A CONVICTED sex offender is back behind bars after breaching a court order the day he was released from prison.

John Farrow had been held on remand until he was given a suspended prison sentence in August at Durham Crown Court.

The Horden-grandfather had made contact with paedophile hunters posing as a 14-year-old girl on June 7, of this year and shared a number of sexually explicit messages with the decoy.

He pleaded guilty attempting to incite a child into sexual activity and engaging in sexual communication with a child.

Judge Ray Singh handed Farrow a 16-month prison sentence suspended for two years.

He was also made subject to a sexual harm prevention order (SHPO) banning him from unsupervised contact with anyone under 16 and a notification requirement to register his address with police.

The Northern Echo: John FarrowJohn Farrow

However, Teesside Crown Court heard how immediately after his release the 61-year-old stayed at the house of the daughter of his former partner despite her teenager daughter being at home.

Andrew Finley, prosecuting, said: "When police visited the address he said he had nowhere else to stay as he just been released from prison, her 14-year-old daughter was at the house.
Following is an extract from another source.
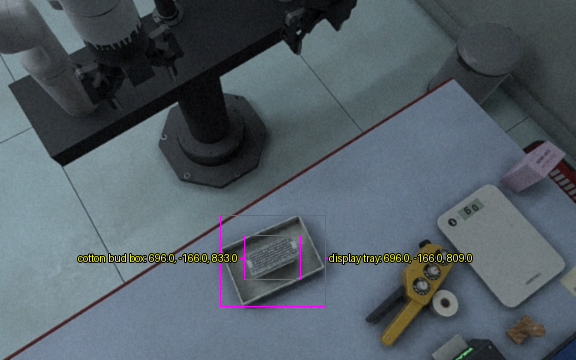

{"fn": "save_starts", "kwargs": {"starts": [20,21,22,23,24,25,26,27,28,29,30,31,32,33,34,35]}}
"The defendant was obviously there and he shouldn't have been and he was drunk at the time."

Mr Finley said Farrow then moved into a hotel but staff became suspicious of him and called police. It was at that point that they discovered he had bought a mobile phone and when the searched it they discovered his internet history had been deleted.

Farrow, of no fixed abode but formerly of Conyers Crescent, Horden, pleaded guilty to two breaches of his SHPO and a breach of his suspended sentence.

Jane Waugh, in mitigation, said he hadn't 'fully absorbed' the details of his order before his release from prison at 4.45pm in August 12 and struggled to read and write.

The judge, recorder Jonathan Sandiford jailed Farrow for two years for breaching both of the court orders.

He said: "You went to a house to stay where a 14-year-old child was living without telling the mother of that child or social services, who would have taken steps to prevent you staying there."